Sleep apnea is a common sleep disorder where breathing repeatedly stops and starts during sleep. Obstructive sleep apnea (OSA) is the most prevalent type, occurring when the upper airway becomes blocked. This article explores oral appliances, often referred to as mouthguards, as a potential treatment option for individuals with sleep apnea.
How Oral Appliances Work
Oral appliances address sleep apnea by maintaining an open airway during sleep. These devices are designed to reposition the lower jaw or tongue, preventing soft tissues in the throat from collapsing. When the jaw or tongue is held forward, it creates more space in the back of the throat, allowing for unobstructed airflow.
This action helps reduce pauses in breathing characteristic of sleep apnea. The primary goal is to prevent the physical blockage that occurs when muscles relax during sleep, which can lead to reduced oxygen levels.
Different Types of Oral Appliances
Two main categories of oral appliances are used for sleep apnea: Mandibular Advancement Devices (MADs) and Tongue Retaining Devices (TRDs). MADs are the most frequently prescribed type, resembling a sports mouthguard.

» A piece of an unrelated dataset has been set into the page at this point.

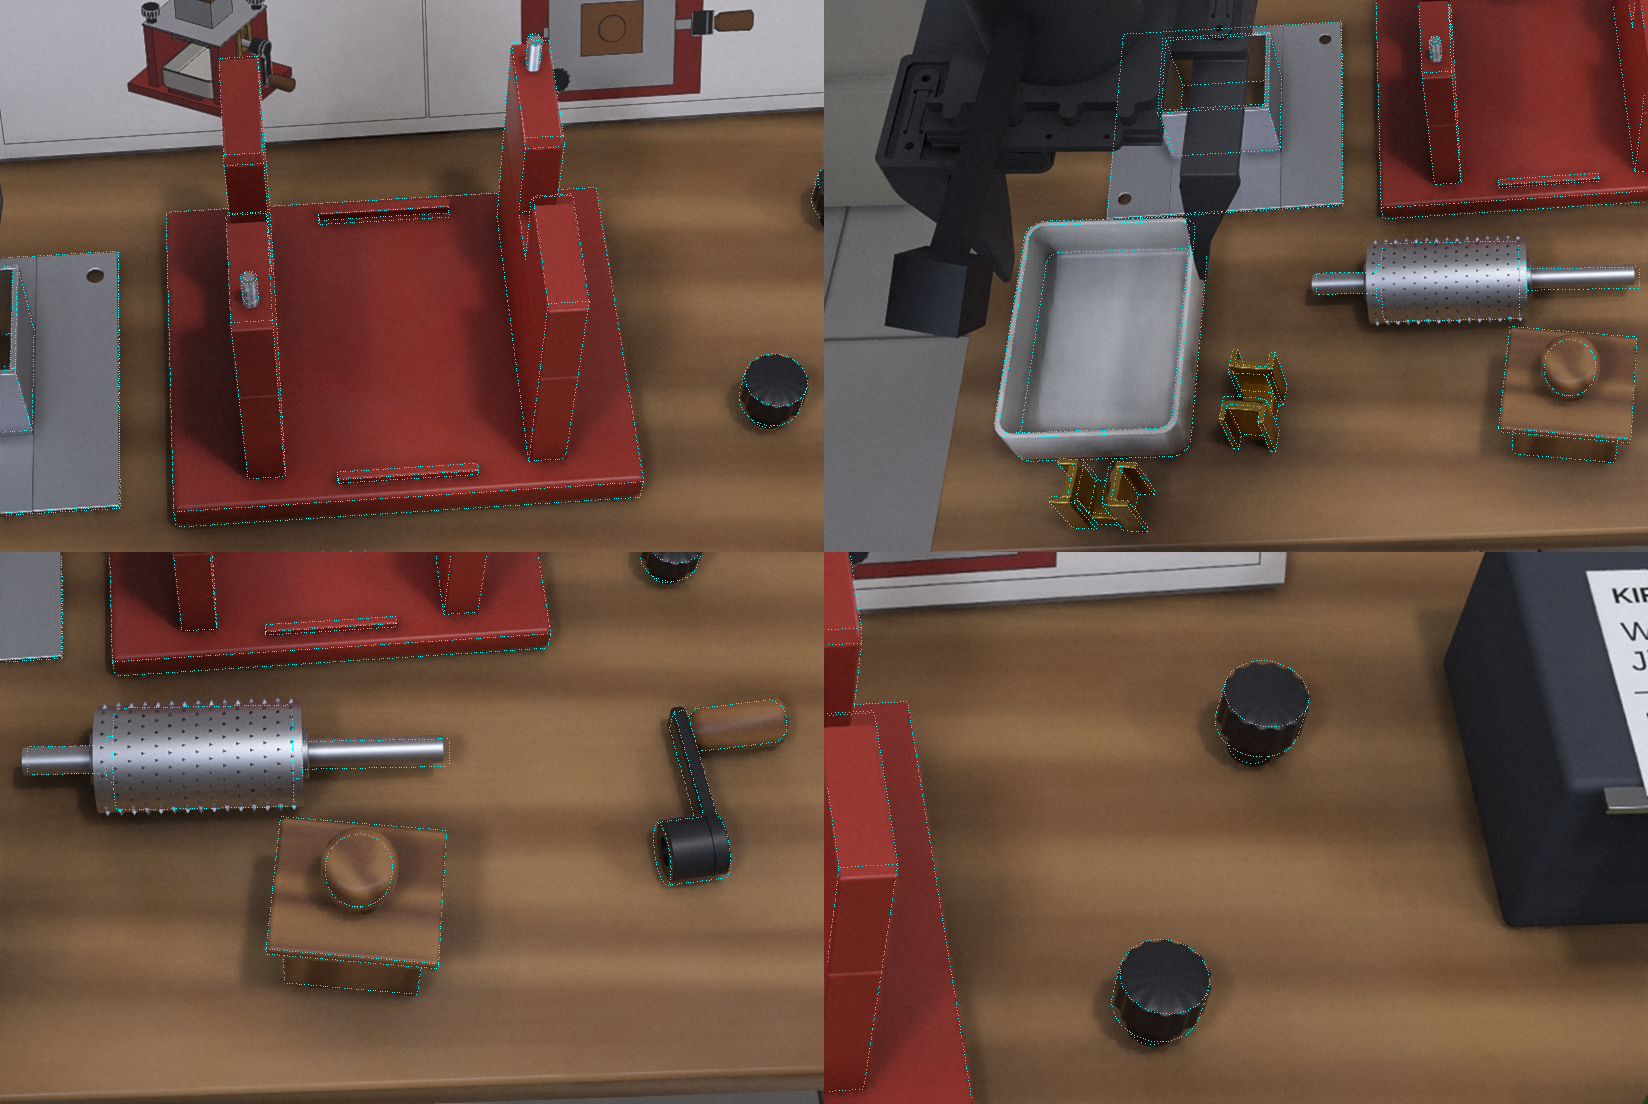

These devices typically consist of two pieces that fit over the upper and lower teeth, connected by hinges or screws. They work by gently pushing the lower jaw forward, which in turn moves the tongue and soft palate away from the back of the throat, thus opening the airway.
TRDs function differently. These appliances use a suction bulb to hold the tongue in a forward position, preventing it from falling back and obstructing the airway. While MADs are more common, TRDs can be an option for individuals who may not be suitable for MADs, such as those with insufficient teeth to anchor a MAD. Both types should be custom-fitted and professionally prescribed to ensure effectiveness and safety, as over-the-counter options lack precision or efficacy.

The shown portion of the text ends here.